Thankfully times are changing as winemakers realise the potential of their land and endeavour to make wines more suited to their environment. But I don’t think that wine shows can be given credit for this cultural shift. A focus on terroir and on less-is-more winemaking is a global trend that started, or was revived, in the vineyards and wine bars of the Old World. Australian winemakers travel more than ever, taking their newfound global knowledge back home with them.

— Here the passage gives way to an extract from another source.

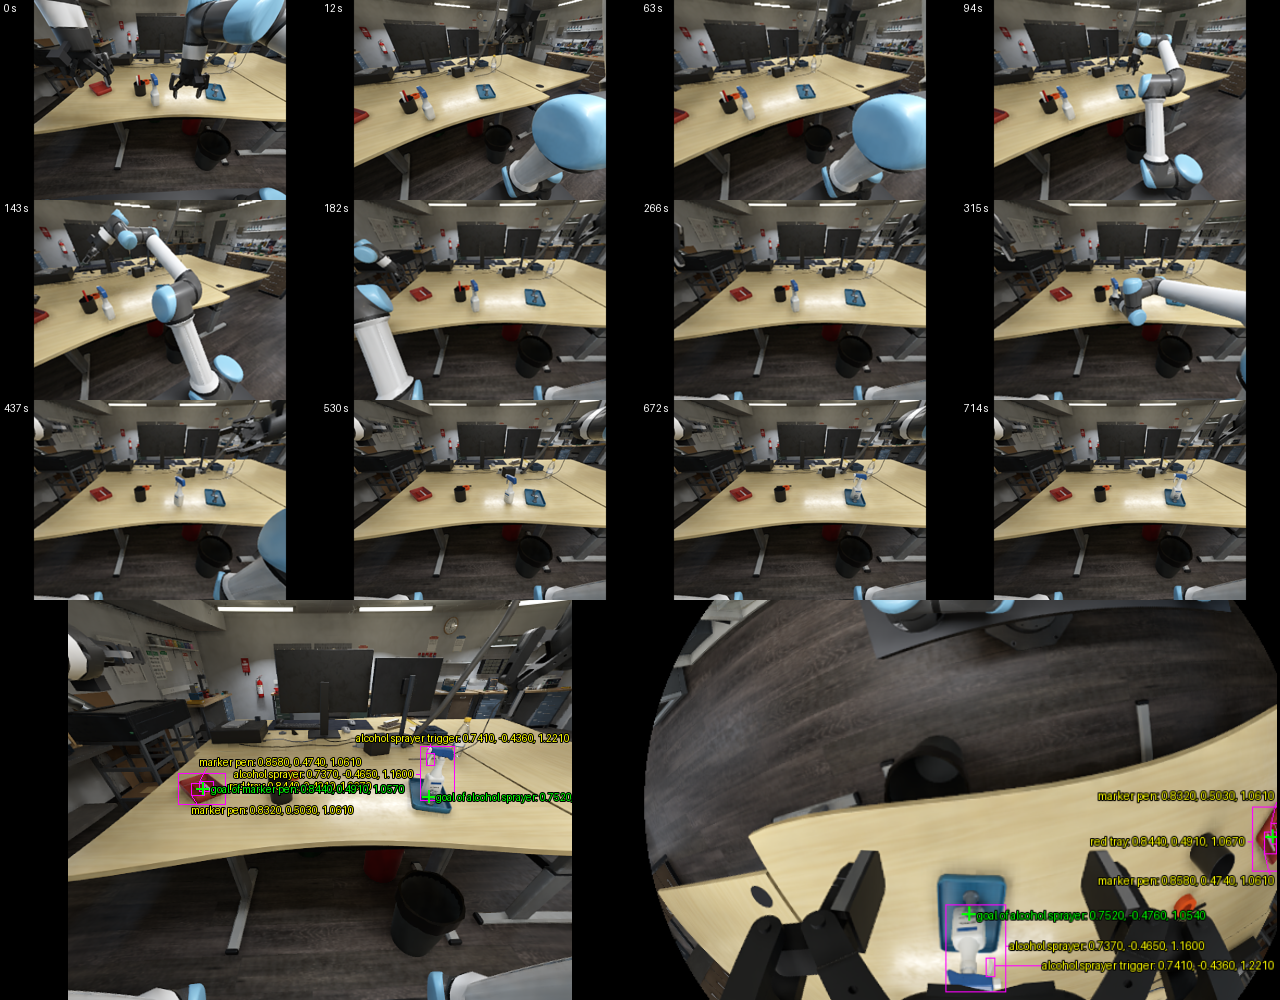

Wine shows claim to reward these efforts, but in reality a good number of today’s medal-winners are as mediocre as they’ve always been. Polished and technically correct perhaps, but also underwhelming, overworked, and unoriginal. Copycatting and medal chasing occurs as fiercely as it did a decade ago, if not worse, it’s just that trends have changed. Back labels and marketing campaigns may mention the ‘terroir’ word or talk of a wine’s ‘expression of its land’ a lot more, and certainly there are an increasing number of Australian wines being made that do honestly express the place from which they came over winemaking tricks, but few of them are even entered into mainstream wine shows let alone take home medals.

And that’s because wines made ‘outside the box’ are rarely rewarded. If we as judges are taught that all wines must fall within a narrow set of boundaries, that lines must be drawn in the sand and that there is such thing as a correct wine and an incorrect one, how can a wine with soul, that sings of the land, changes constantly in glass and bottle, and expresses playfulness and sheer gluggability be scored by an arbitrary number? How can one measure soulfulness and joy? And ultimately, isn’t that what we’re all really craving when we open a bottle of wine at home? I don’t choose to drink a wine because it’s been made correctly. I choose to drink it because of the pleasure it will bring.

Of course wine shows throw up occasional surprises. Once in a while a truly exciting, adventurous wine grabs gold in a mainstream show and there is a beating of chests and patting of backs and everyone sleeps soundly knowing the world is a fair and equal place. But in general, the process of the Aussie wine show doesn’t reward excitement. It requires judges from all walks of life to agree and to do so within a limited time frame and under a certain amount of pressure. Often this means settling, so the wines that ride somewhere in the middle points-wise end up coming up trumps; those inoffensive wines that tick boxes. Balanced, flinty oaked Chardonnay? Tick. Crisp, zippy Sauvignon Blanc? Tick. Let’s face it, that complex oxidative Chardonnay that sings in the glass but needs a bit of air, love, and food is never going to get through. It’s going to divide the judges–some will love its style and others will view it as faulty, or at best quirky but not ‘improving the breed’, and there are another five flights of wine to judge, so let’s just move on.